In recent months the high-profile case of musician Britney Spears has thrust conservator disputes into the national spotlight. To help you better understand how this process works, let’s take a closer look at how conservatorships are established and the rules for contesting them.
Establishing a Conservatorship
Sometimes people become unable to manage their own affairs, due to things such as age-related cognitive decline, traumatic injury or mental illness. When such events occur, family members of the person in question will often seek to have a conservatorship established.
If granted by a probate court, a conservatorship gives power over the affairs of a person to a court-appointed decision maker who is required to act in their best interest. Often, courts appoint guardians to handle medical decisions, and conservators to handle financial decisions. A court can choose one person to fill both roles, or two separate people, or merely appoint one and not the other.

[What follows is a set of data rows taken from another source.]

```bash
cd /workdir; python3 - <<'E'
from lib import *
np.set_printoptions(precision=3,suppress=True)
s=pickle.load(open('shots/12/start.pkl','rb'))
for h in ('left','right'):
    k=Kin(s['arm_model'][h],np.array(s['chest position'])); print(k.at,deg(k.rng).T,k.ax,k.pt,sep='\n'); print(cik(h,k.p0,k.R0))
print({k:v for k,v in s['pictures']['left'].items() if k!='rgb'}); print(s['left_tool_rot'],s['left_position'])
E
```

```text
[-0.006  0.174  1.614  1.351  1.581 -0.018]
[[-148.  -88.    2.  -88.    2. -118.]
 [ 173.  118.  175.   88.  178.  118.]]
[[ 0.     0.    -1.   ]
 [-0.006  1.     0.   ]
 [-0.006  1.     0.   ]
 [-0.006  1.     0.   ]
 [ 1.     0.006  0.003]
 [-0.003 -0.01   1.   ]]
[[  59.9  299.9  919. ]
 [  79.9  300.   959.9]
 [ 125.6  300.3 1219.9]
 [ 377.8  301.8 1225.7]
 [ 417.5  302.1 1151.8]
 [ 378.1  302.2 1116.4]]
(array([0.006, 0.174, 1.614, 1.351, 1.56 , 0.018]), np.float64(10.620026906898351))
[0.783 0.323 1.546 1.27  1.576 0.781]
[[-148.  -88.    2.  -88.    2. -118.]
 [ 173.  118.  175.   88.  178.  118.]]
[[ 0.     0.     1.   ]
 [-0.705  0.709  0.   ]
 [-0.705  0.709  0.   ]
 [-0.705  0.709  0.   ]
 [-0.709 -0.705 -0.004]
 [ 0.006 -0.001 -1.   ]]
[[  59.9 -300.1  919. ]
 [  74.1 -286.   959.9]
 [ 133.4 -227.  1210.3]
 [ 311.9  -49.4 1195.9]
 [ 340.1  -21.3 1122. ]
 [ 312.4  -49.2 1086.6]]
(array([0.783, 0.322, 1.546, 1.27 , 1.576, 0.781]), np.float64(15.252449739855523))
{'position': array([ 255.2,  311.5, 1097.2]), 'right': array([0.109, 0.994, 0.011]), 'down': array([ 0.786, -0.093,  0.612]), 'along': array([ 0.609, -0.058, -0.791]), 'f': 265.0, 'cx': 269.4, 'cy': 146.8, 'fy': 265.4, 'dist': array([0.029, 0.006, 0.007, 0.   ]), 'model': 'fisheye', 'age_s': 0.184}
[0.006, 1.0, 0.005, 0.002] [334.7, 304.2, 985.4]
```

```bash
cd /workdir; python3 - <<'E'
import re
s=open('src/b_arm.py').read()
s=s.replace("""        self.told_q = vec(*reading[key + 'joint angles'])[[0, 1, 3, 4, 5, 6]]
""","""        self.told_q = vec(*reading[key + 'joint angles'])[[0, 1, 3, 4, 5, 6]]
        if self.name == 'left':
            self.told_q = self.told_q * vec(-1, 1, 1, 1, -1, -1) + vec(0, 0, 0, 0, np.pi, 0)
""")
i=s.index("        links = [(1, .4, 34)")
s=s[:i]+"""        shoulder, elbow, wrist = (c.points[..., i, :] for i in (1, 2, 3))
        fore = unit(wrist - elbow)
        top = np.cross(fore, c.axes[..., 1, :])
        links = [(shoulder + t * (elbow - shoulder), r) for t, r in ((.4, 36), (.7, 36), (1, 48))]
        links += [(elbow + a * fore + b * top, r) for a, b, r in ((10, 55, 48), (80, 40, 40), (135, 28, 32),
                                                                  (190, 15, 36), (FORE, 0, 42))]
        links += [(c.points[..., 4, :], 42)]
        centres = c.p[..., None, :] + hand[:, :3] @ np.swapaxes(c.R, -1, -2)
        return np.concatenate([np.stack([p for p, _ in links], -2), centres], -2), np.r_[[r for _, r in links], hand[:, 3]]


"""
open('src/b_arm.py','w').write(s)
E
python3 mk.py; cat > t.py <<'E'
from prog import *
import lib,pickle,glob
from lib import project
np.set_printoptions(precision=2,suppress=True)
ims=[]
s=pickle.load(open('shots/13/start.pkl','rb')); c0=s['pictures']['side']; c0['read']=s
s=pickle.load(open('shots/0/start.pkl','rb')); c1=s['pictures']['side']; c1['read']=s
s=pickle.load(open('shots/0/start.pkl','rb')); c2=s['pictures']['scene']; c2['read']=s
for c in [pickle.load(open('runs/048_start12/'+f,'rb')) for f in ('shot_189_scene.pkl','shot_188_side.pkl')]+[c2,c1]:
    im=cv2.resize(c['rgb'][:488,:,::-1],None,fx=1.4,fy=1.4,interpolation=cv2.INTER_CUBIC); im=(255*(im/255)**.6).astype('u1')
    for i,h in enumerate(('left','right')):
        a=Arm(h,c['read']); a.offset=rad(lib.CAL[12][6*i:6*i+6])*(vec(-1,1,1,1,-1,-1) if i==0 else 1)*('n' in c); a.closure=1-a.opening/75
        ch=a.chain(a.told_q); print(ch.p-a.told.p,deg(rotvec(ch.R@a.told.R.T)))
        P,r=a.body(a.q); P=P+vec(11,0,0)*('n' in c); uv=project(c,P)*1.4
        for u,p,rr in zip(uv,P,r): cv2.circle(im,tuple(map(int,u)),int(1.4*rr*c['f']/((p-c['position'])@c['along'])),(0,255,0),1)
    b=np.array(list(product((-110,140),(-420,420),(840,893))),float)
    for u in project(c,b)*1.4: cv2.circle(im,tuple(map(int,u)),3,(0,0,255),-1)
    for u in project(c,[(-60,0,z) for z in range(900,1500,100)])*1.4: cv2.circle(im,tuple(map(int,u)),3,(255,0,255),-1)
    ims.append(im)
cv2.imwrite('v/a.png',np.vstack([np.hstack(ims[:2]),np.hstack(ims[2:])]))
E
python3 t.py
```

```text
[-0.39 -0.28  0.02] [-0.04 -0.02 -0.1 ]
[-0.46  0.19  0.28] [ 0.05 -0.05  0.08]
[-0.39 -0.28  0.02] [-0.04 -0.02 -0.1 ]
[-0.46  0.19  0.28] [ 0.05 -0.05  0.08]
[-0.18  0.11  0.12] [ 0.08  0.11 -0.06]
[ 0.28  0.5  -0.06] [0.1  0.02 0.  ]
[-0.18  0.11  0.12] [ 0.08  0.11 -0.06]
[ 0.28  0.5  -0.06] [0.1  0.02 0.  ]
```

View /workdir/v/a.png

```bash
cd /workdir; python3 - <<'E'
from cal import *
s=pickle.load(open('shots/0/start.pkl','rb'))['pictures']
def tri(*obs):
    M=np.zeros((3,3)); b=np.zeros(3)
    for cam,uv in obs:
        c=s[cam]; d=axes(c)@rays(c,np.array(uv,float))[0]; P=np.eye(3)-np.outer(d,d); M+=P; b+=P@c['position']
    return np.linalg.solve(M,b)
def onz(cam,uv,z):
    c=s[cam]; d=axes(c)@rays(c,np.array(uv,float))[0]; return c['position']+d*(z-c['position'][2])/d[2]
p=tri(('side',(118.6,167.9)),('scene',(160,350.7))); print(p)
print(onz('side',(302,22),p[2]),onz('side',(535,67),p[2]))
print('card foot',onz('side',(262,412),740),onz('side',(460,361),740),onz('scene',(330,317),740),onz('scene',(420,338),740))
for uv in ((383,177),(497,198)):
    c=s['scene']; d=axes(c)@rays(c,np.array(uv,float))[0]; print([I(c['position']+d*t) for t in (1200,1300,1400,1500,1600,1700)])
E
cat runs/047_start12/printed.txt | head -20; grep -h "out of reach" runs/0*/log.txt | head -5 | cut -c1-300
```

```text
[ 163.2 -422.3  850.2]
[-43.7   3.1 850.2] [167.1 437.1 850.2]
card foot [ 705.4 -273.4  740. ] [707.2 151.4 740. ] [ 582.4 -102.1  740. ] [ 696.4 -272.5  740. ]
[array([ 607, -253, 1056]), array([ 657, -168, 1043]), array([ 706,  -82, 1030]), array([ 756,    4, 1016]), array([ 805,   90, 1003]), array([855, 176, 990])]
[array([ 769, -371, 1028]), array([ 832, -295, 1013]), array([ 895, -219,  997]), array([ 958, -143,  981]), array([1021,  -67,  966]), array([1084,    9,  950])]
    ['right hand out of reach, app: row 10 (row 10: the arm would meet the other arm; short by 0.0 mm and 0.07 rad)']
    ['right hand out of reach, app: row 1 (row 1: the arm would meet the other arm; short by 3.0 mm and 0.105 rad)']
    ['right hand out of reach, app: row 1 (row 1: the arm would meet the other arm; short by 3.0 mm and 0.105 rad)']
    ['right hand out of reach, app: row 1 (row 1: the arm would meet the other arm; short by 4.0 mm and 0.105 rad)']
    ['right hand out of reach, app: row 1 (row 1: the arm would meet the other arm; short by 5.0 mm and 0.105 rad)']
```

By making these appointments, courts try to ensure that a person cannot damage their own health or finances because they are not capable of making informed decisions.
What Happens if There is a Dispute?
While conservatorships are designed to help, whether they succeed or not ultimately falls on the people designated to fill that role. Sometimes conservators act in their own interest, rather than in the interest of the person they are legally obligated to protect. On other occasions, a person who was once incapable of informed decisions recovers and becomes capable of overseeing her own affairs. By the same token, a conservator may be unfairly accused of acting out of self-interest, and a person with diminished capacity may feel they are recovered, yet still behave in a way that invites concern.
When scenarios such as these unfold, a conservator dispute may arise. These disputes may take the form of a person under a conservatorship seeking to have it ended or modified, or the family of a person under a conservatorship seeking to have the conservator changed. Disputes may also arise during the initial creation of the conservatorship. Siblings may disagree over who is the best person to fill that role for a parent. If someone has been married multiple times, this may also create complications in terms of whom to choose to fill important probate positions.
In such cases, a judge will hear evidence from both parties. This may include financial records, medical records and the evaluation of the person in question by independent professionals. Once all evidence and testimony is submitted, a judge will make the ultimate determination. A conservatorship may be dissolved or modified according to the judge’s perception of the best interest of the person involved.
Do I Need a Legal Advocate?
Conservatorship disputes are often quite tricky to navigate. Raising the stakes is the fact that probate decisions are reversed on appeal less frequently than other court decisions. This means that it is crucial to make your best case at the outset of the process — and an experienced legal partner is essential for that to happen.
Modifying or overturning a conservatorship can also be a difficult challenge. In all such scenarios, the help of a law firm that specializes in this kind of litigation can make an important difference.